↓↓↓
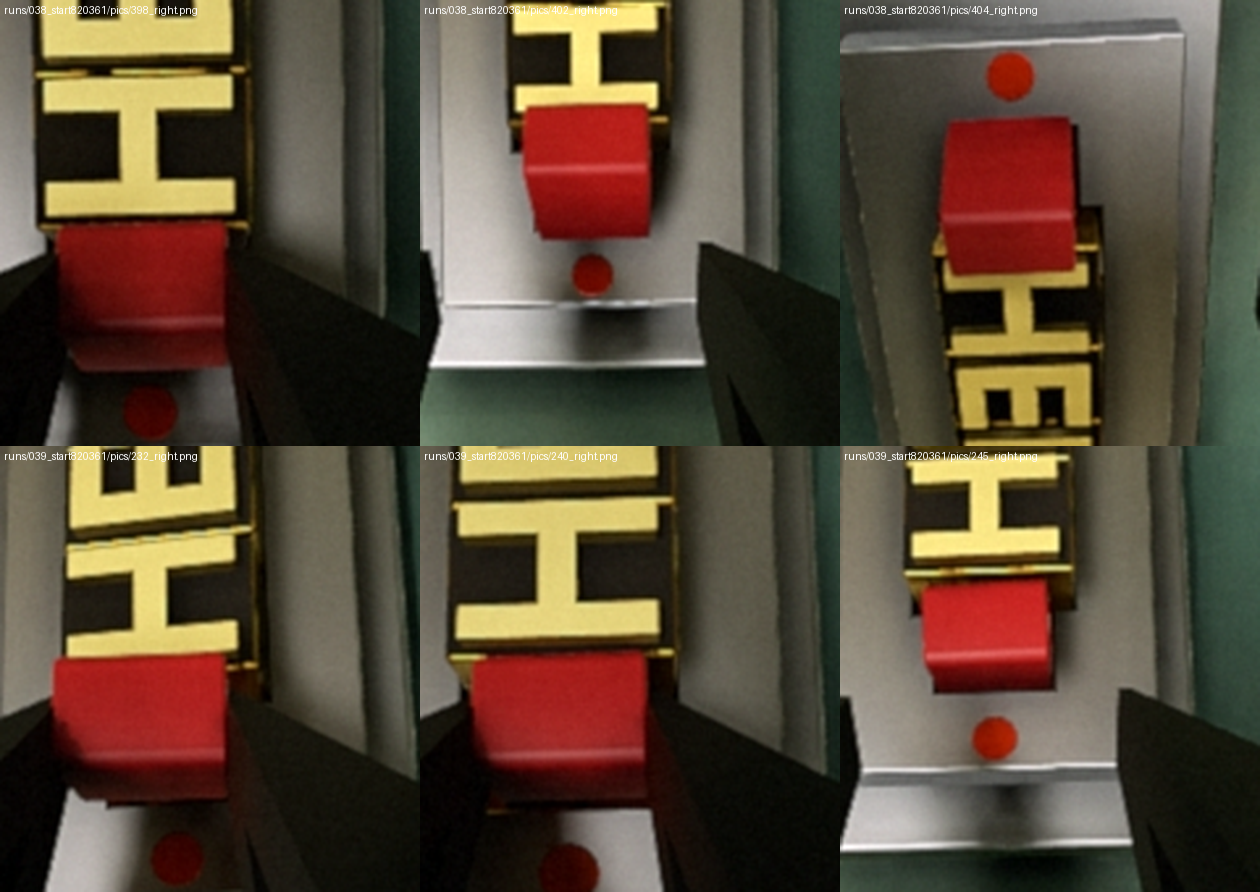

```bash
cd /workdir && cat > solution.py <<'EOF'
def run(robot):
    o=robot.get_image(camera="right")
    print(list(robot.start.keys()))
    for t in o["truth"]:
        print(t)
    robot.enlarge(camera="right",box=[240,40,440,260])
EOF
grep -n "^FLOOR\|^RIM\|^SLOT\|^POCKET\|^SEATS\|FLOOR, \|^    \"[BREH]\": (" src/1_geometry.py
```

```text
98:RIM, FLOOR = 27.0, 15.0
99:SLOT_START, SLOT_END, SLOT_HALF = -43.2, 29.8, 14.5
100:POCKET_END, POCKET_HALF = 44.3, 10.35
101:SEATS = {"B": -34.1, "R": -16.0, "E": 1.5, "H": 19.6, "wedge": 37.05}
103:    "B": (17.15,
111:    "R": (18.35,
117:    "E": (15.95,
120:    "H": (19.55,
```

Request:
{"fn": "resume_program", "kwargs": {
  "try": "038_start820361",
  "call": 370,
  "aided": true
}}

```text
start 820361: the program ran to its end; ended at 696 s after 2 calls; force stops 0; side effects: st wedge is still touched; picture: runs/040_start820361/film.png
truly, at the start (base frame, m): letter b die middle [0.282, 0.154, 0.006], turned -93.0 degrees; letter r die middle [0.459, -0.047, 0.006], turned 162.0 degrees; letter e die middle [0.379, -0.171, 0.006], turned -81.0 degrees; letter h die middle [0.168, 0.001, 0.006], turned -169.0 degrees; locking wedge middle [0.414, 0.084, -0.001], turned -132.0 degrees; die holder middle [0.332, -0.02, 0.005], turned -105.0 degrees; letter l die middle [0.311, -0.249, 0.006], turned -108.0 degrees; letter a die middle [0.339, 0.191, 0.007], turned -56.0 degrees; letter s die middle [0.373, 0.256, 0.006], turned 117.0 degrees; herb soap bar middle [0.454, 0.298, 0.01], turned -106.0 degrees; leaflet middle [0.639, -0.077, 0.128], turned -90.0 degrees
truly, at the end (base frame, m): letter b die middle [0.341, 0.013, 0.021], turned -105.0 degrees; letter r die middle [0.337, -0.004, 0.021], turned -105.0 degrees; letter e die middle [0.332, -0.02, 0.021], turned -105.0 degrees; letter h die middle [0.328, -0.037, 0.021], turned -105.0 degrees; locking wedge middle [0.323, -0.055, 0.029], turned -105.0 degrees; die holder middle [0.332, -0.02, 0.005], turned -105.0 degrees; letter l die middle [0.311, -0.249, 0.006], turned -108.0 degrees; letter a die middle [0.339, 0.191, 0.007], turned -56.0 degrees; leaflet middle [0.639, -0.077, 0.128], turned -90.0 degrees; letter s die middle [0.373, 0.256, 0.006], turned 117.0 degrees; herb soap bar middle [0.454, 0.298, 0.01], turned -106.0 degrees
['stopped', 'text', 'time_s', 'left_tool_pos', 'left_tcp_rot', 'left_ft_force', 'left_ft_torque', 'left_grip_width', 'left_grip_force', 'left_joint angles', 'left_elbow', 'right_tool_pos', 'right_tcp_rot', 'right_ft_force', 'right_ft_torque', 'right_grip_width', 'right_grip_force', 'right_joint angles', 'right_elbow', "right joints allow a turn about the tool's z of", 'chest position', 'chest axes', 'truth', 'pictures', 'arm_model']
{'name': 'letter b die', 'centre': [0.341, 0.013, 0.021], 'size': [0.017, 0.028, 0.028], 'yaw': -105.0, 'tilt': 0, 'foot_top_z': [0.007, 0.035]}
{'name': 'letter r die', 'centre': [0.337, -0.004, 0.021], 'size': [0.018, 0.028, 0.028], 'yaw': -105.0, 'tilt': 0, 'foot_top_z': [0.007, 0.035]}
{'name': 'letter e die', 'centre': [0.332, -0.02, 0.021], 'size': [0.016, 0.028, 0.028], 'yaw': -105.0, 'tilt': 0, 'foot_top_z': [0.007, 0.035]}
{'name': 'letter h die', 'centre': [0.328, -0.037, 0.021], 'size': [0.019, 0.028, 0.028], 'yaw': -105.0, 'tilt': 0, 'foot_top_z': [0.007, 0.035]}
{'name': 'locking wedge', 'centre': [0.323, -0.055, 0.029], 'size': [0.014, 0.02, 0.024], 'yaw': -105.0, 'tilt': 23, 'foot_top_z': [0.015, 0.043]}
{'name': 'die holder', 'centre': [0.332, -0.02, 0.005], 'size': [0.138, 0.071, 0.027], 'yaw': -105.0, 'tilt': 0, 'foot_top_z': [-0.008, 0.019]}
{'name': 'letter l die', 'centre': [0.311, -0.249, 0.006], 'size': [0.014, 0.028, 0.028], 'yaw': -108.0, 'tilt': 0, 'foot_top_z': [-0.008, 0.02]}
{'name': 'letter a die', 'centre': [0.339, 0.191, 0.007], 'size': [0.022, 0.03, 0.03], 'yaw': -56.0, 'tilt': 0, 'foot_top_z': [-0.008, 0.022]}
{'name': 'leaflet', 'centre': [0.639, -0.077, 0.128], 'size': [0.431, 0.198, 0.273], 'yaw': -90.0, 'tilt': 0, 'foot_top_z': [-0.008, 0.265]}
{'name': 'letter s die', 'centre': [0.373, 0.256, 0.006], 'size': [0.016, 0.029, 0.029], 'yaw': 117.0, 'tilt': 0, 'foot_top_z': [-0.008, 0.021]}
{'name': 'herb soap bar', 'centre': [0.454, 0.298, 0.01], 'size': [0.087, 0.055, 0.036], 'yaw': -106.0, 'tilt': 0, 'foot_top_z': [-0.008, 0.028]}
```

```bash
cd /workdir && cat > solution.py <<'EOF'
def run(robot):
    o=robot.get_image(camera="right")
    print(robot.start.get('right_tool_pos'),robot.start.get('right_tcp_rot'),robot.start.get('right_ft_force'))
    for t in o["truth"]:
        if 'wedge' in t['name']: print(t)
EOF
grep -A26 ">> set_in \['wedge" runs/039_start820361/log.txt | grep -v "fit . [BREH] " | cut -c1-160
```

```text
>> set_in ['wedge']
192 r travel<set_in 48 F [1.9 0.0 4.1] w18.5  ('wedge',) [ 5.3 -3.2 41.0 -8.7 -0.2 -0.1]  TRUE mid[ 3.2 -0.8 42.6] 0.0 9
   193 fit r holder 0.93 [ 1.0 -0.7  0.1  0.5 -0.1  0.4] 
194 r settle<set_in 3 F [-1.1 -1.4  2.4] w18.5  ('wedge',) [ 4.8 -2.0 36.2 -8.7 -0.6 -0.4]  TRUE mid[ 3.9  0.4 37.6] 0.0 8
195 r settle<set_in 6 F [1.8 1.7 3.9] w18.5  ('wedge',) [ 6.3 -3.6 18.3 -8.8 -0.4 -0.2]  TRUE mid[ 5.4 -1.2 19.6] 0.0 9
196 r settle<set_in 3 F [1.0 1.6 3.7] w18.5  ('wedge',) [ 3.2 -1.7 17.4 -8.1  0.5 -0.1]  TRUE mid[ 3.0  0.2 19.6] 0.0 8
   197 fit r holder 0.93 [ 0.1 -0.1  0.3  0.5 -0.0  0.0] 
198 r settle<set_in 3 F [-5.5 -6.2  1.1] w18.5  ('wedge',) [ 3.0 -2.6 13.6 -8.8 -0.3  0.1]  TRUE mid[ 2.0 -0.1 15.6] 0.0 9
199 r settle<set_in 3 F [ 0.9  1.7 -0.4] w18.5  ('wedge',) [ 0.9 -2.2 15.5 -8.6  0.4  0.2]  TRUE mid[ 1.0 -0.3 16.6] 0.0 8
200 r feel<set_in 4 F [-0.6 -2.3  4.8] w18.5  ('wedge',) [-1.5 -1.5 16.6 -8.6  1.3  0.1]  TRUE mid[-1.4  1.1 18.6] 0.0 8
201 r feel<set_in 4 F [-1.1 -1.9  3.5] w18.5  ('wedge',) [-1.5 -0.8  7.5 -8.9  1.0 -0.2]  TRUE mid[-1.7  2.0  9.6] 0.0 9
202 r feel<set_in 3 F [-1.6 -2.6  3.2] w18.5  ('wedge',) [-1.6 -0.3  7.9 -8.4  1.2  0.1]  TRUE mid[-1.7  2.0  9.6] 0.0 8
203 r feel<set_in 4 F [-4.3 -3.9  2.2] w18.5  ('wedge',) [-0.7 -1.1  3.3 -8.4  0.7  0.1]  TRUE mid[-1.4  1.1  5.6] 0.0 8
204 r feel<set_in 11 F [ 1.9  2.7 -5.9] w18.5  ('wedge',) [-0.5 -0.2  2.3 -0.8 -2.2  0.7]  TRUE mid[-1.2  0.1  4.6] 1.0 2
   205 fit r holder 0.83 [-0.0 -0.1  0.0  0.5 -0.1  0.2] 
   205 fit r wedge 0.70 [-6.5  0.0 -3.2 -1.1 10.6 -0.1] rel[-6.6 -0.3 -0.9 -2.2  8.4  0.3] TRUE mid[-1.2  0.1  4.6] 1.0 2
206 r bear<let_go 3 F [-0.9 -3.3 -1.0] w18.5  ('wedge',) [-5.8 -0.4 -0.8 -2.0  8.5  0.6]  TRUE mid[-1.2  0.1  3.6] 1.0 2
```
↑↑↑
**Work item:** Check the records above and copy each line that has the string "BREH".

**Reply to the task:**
grep -n "^FLOOR\|^RIM\|^SLOT\|^POCKET\|^SEATS\|FLOOR, \|^    \"[BREH]\": (" src/1_geometry.py
grep -A26 ">> set_in \['wedge" runs/039_start820361/log.txt | grep -v "fit . [BREH] " | cut -c1-160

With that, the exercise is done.